Rapid field excursions and the inflationary tensor spectrum
Daniel Carney, Willy Fischler, Ely D. Kovetz, Dustin Lorshbough, Sonia Paban
TL;DR
This paper probes whether sudden nonadiabatic excitations of a spectator scalar field $\\chi$ during inflation can significantly modify the inflationary tensor spectrum. Using a gauge-invariant, analytical in-in formalism, it computes loop corrections to tensor modes from $\\chi$ excitations and isolates the parts tied to particle production via a nonzero Bogoliubov coefficient $\\beta(k)$. The main result is a small one-loop tensor correction of order ${{k_*^3}/{(H M^2)}}$ modulated by functions peaked near horizon scales, with a key bound $E^4 \sim k_*^4 \ll V_{inf}$ ensuring perturbativity; consequently, the standard relation between tensor amplitude and the Hubble scale $H$ remains intact in these scenarios.

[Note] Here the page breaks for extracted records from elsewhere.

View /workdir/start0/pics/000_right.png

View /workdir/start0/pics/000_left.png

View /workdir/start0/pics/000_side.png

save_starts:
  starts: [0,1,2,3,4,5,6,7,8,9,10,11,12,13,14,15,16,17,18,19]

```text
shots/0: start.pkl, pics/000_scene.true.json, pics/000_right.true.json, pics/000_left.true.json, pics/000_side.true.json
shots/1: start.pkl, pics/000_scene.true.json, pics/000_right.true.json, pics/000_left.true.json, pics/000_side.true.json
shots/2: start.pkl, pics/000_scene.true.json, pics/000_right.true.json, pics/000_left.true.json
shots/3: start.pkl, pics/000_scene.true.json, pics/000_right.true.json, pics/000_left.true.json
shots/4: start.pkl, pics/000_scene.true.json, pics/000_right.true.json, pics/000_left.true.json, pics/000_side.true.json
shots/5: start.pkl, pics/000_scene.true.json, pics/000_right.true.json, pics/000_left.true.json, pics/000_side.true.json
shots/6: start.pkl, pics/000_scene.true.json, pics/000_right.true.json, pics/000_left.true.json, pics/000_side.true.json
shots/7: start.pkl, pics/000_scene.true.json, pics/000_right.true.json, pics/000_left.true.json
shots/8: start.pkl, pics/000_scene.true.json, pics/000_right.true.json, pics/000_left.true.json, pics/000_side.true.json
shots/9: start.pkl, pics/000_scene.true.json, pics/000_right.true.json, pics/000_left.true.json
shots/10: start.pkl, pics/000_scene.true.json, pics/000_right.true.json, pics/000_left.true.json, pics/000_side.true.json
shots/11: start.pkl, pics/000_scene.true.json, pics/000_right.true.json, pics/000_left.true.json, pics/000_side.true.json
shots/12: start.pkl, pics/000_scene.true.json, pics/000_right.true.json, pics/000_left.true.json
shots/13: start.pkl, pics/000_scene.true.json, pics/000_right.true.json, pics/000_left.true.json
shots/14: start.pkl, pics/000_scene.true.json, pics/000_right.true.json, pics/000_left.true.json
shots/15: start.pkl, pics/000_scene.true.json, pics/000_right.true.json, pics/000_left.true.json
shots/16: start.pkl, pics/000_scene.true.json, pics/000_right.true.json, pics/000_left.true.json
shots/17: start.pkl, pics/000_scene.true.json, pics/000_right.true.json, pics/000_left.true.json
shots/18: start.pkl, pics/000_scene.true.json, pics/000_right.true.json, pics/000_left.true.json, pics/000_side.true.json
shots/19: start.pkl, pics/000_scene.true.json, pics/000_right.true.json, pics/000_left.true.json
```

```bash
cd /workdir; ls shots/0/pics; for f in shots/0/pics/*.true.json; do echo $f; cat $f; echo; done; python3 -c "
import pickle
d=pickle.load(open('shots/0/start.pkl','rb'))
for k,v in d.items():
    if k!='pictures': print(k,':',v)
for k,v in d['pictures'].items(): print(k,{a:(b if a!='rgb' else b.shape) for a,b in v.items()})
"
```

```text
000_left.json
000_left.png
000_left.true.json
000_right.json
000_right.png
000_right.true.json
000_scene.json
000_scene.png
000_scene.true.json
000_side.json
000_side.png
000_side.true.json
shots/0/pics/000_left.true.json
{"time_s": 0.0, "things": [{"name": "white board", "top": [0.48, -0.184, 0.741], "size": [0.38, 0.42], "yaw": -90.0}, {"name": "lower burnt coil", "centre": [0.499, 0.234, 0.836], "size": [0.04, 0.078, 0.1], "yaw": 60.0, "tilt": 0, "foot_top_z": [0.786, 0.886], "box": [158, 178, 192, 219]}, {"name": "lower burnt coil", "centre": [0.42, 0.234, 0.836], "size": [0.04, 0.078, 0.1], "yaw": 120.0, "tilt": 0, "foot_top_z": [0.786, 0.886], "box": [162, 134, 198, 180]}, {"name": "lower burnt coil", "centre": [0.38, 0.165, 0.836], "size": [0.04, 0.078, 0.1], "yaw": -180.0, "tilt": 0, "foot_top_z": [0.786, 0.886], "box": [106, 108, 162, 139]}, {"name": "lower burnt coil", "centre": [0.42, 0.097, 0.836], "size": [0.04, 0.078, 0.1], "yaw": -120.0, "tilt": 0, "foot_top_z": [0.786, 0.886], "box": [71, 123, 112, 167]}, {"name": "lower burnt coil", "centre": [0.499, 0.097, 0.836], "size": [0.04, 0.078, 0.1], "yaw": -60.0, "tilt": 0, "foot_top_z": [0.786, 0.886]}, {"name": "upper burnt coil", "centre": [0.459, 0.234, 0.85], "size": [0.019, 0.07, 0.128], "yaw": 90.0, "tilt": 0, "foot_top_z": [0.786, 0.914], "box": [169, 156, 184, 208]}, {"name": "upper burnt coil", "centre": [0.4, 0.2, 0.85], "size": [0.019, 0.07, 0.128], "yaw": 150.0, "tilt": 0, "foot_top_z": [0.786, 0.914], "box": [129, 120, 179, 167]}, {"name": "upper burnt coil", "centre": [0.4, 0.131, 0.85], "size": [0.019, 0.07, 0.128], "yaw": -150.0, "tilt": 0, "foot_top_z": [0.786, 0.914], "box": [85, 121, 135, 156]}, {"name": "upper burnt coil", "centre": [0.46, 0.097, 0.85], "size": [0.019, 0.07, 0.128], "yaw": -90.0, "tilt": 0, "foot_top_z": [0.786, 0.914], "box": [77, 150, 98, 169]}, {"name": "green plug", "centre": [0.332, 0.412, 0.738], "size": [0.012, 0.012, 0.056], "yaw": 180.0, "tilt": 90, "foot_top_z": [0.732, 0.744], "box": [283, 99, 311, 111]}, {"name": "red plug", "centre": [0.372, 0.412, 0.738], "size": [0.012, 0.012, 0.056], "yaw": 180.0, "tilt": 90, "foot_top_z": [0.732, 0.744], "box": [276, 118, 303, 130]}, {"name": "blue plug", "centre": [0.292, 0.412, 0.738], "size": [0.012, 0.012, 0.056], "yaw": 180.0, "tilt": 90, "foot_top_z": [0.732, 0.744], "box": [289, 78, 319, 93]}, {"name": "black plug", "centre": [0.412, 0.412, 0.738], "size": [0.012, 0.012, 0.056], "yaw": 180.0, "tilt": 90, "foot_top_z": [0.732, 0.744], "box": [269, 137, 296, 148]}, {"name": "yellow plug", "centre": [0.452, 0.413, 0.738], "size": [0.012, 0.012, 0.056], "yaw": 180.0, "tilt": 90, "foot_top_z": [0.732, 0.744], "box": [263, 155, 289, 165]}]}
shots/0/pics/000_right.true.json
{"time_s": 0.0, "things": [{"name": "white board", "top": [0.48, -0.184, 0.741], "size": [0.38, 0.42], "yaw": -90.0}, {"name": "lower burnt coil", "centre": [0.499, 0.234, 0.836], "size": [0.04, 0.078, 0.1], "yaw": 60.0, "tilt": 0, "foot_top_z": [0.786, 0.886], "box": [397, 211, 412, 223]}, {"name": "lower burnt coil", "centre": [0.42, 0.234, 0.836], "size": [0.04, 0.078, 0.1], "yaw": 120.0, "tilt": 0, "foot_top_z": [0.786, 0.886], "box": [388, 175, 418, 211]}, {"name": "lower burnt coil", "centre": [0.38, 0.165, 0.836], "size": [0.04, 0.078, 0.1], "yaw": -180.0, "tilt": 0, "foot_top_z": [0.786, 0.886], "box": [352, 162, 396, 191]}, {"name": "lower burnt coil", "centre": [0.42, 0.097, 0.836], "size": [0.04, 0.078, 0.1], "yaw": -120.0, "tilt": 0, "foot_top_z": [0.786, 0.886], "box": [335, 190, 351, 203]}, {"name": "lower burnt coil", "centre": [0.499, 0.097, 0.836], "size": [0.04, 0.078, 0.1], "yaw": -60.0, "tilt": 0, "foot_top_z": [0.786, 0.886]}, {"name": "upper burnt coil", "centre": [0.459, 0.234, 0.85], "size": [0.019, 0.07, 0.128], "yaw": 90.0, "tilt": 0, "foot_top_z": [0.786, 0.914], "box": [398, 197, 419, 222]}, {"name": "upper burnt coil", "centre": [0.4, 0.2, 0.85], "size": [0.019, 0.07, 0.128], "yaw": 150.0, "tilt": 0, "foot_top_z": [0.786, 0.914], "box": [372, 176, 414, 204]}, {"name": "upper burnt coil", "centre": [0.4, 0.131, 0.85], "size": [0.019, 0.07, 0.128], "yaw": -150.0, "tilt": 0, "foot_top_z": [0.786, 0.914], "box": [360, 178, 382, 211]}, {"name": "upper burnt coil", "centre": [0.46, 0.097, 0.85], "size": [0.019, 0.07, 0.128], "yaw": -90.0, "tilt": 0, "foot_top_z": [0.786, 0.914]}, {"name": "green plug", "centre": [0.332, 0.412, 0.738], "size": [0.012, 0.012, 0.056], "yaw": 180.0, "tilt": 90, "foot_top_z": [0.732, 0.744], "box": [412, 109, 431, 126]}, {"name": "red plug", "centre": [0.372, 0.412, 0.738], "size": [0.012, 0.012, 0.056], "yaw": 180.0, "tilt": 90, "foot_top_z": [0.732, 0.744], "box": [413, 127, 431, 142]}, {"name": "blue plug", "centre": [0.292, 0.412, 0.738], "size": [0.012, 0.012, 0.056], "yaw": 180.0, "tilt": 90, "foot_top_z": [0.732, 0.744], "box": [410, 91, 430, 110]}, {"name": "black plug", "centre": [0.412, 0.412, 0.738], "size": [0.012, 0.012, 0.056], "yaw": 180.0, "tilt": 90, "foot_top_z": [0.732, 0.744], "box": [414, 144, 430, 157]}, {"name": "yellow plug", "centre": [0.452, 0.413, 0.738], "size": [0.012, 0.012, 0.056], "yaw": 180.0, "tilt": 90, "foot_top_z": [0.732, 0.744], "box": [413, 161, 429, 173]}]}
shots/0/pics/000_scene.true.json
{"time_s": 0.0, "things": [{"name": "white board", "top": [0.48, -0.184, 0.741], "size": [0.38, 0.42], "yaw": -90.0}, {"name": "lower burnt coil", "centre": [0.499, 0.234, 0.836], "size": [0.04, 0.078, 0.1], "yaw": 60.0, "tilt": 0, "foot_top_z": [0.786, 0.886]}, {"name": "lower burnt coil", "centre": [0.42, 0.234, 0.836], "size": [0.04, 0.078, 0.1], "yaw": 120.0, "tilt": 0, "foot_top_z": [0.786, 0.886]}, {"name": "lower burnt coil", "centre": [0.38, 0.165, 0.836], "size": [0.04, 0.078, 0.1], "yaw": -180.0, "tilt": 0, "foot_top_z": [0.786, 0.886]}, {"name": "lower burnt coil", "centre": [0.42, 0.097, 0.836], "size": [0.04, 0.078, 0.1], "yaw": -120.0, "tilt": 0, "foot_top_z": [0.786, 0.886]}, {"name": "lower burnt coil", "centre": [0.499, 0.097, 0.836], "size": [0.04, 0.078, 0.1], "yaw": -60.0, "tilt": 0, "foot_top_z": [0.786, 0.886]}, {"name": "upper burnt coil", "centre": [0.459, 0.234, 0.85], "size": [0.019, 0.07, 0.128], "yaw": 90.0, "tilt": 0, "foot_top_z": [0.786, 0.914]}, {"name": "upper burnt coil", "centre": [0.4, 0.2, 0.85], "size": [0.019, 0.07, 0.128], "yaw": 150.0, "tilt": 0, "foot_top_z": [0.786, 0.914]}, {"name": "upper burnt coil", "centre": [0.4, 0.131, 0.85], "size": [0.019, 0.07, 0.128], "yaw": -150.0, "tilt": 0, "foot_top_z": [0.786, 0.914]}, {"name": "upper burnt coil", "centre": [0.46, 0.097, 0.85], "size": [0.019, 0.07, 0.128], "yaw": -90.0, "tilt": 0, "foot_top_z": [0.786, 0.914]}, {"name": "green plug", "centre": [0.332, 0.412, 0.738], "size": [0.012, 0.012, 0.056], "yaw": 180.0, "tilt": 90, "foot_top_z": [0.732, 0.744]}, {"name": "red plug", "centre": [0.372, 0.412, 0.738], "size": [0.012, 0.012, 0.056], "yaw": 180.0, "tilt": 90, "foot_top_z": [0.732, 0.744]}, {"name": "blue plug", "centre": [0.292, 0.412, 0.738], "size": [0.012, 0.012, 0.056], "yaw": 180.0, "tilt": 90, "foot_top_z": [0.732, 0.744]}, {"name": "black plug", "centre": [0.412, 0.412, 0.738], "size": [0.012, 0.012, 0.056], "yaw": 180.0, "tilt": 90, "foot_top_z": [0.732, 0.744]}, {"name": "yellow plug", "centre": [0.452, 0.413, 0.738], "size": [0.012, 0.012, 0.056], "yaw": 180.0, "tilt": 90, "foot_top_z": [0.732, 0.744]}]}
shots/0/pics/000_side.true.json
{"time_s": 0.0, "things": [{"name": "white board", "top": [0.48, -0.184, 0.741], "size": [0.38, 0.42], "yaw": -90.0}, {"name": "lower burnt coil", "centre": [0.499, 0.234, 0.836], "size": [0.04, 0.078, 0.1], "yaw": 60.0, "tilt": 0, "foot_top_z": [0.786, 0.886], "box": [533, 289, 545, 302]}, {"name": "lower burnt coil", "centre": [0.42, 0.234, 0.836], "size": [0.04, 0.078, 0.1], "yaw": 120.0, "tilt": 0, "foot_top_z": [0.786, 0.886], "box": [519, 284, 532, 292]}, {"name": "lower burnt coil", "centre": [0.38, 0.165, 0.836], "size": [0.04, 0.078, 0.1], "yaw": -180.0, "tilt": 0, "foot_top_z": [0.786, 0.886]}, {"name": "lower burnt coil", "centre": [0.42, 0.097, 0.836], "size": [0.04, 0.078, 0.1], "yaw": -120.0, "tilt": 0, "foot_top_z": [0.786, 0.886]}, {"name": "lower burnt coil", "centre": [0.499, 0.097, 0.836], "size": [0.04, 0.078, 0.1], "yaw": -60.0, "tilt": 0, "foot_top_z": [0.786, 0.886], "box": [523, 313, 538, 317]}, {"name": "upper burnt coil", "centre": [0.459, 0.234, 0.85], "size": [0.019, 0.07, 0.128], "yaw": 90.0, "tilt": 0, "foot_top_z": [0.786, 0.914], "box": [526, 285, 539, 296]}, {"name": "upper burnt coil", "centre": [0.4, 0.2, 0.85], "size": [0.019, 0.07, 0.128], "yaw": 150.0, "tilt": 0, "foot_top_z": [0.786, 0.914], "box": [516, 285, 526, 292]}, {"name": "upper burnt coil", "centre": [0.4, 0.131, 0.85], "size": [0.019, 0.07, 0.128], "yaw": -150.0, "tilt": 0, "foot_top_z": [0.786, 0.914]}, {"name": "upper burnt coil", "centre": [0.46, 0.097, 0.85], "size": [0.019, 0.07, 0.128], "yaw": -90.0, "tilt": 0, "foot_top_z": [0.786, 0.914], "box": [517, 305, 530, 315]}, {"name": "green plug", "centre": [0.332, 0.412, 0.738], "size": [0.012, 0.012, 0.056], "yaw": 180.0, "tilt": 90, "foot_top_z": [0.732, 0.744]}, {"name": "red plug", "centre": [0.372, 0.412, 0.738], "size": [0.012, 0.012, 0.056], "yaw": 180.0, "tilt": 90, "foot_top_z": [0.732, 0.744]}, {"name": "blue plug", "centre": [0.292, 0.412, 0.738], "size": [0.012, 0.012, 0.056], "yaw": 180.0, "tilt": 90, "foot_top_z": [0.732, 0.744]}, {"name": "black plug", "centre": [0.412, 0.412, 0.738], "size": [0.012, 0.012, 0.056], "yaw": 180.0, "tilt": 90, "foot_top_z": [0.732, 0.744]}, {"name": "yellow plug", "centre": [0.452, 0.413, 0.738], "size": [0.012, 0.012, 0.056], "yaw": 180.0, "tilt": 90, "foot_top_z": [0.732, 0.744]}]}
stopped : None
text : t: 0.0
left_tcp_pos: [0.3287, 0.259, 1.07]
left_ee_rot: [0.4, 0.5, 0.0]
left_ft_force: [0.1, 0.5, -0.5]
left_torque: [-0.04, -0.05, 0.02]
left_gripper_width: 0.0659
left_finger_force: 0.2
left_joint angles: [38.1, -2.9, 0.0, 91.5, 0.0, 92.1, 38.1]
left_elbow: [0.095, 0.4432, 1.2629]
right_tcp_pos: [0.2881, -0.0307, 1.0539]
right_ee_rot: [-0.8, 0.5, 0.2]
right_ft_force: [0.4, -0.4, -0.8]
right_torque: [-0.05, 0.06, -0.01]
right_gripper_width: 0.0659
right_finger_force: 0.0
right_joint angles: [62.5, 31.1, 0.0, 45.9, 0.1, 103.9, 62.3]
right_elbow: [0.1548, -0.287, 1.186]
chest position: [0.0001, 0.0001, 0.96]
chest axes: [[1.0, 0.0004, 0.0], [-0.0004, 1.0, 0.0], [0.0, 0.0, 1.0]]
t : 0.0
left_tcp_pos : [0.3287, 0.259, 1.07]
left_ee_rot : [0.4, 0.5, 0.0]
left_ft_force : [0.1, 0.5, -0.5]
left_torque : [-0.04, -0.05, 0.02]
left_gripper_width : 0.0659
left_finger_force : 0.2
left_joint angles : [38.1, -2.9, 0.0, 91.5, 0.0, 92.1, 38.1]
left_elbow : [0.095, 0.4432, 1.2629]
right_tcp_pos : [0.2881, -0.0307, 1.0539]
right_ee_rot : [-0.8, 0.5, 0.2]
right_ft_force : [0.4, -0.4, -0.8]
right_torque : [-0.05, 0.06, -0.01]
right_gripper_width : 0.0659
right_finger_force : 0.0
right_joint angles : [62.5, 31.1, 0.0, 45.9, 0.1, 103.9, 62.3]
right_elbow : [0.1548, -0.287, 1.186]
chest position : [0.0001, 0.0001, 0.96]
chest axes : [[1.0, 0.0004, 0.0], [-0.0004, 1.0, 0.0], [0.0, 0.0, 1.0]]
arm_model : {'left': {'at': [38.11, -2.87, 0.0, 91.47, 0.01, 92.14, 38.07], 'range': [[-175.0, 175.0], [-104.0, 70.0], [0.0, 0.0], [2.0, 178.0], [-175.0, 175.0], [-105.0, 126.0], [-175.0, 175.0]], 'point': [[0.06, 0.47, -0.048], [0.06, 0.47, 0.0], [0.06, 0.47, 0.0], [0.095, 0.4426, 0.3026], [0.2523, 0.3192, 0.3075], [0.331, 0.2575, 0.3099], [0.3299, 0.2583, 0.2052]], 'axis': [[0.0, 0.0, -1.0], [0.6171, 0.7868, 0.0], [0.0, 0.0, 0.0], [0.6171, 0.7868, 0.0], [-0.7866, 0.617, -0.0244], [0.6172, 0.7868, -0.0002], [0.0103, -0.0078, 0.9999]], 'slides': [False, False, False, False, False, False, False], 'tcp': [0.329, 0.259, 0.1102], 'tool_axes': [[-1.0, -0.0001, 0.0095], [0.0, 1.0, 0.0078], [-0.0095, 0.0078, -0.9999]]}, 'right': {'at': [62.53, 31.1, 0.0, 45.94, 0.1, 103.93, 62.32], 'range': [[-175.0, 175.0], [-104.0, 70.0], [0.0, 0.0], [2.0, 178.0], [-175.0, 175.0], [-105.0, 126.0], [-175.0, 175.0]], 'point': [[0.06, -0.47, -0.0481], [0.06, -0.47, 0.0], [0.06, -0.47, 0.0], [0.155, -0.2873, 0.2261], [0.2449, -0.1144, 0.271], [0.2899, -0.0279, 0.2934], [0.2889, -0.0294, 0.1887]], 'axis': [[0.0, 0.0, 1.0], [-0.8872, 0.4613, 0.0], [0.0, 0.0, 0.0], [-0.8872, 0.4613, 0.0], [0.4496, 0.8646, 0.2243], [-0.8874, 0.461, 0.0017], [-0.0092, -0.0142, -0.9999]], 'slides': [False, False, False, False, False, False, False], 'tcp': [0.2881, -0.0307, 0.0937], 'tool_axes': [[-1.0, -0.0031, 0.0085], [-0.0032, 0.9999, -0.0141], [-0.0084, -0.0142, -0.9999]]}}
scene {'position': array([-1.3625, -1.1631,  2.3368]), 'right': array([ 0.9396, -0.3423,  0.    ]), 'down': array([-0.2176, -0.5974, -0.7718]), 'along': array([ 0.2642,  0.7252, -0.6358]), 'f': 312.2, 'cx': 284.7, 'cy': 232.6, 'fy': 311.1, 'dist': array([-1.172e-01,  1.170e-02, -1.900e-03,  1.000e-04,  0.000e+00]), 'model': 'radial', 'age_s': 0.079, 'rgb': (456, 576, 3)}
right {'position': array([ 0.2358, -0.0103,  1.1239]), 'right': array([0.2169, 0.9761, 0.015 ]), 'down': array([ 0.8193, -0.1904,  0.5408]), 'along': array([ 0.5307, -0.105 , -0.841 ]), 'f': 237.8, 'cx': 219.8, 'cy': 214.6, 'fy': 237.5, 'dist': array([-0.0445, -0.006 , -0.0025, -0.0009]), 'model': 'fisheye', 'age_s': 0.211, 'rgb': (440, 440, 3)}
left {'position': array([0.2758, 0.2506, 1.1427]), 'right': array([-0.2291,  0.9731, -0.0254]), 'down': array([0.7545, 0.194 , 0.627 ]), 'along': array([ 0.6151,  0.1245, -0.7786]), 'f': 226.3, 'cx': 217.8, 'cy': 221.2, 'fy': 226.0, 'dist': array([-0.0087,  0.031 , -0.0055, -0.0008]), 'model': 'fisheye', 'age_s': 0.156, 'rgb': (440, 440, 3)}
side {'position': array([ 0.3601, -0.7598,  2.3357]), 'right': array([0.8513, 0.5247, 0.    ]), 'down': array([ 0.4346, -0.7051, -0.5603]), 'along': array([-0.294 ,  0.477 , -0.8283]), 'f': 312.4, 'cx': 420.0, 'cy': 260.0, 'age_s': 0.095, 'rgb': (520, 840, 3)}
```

The analysis also covers classical $\\chi$ backgrounds and multi-field extensions, concluding that sizable tensor enhancements are unlikely without breaking perturbation theory, thereby reinforcing the utility of tensor measurements as probes of $H$.
Abstract
We consider the effects of fields with suddenly changing mass on the inflationary power spectra. In this context, when a field becomes light, it will be excited. This process contributes to the tensor power spectrum. We compute these effects in a gauge-invariant manner, where we use a novel analytical method for evaluating the corrections to the tensor spectrum due to these excitations. In the case of a scalar field, we show that the net impact on the tensors is small as long as the perturbative expansion is valid. Thus, in these scenarios, measurement of tensor modes is still in one-to-one correspondence with the Hubble scale.